Abstract:
This work addresses the challenges associated with analysis of data generated by
high performance computing (HPC) systems under data protection and privacy
requirements. The HPC systems are the workhorse of simulation science, enabling
unique insights across many disciplines (climate modeling, life sciences, weather
forecast, etc.). System monitoring and analysis of monitoring data are highly
significant for the efficient operation and research in performance optimization of
HPC systems. Such systems generate various and large volumes of data as they
operate, constituting a case of Big Data that challenges key data protection and
privacy principles.

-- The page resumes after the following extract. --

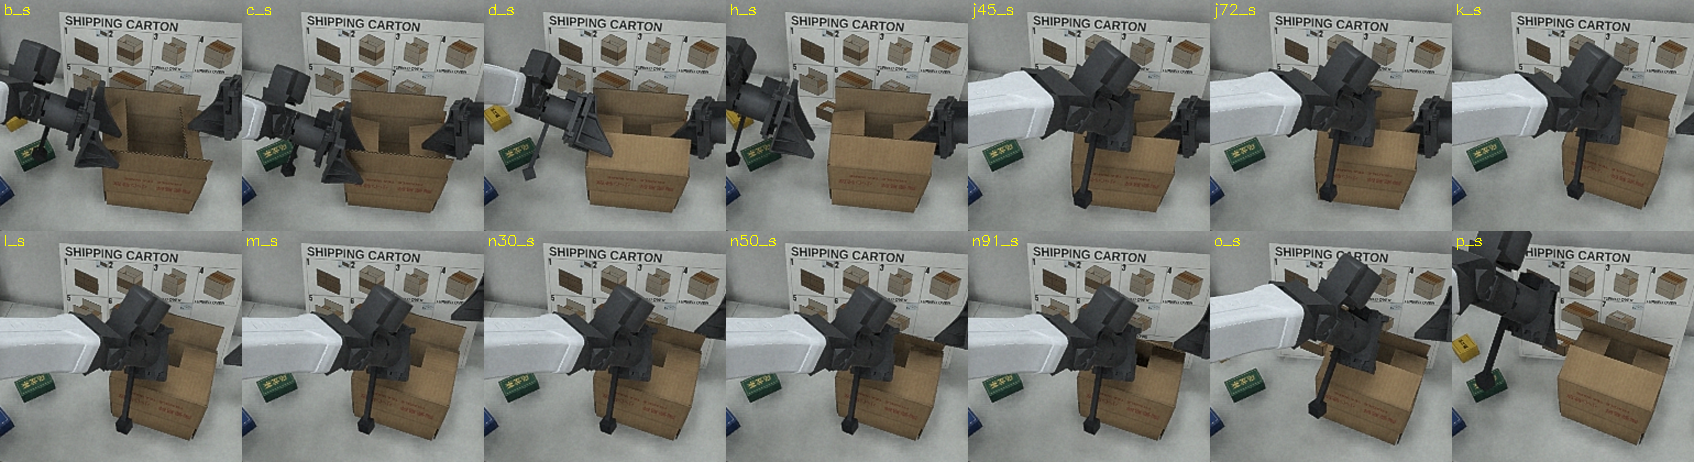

This paper describes the Data Analysis for Improving High
Performance Computing Operations and Research (DA-HPC-OR) project funded
through the Eucor - The European Campus EVTZ via the Seed Money program1.
The main goal in this project is the analysis of data collected since July 2016 on
the HPC system (NEMO) at the University of Freiburg in order to improve their research and operations activities. Data collected on the sciCORE cluster in Basel
will be used to validate the knowledge extracted from NEMO. This knowledge
will be used to improve the monitoring, operational, and research activities of the
three HPC systems (Freiburg, Basel, and Strasbourg). Data protection requires
legal monitoring the relevant Swiss, German, and EU legislation. Compliance
with such laws will be ensured via data de-identification and anonymization prior
to analysis. We leverage the HPC, legal, and data analysis expertise of the
consortium to develop solutions that can be transferred to other Eucor members
at no additional legislative inquiries or overheads.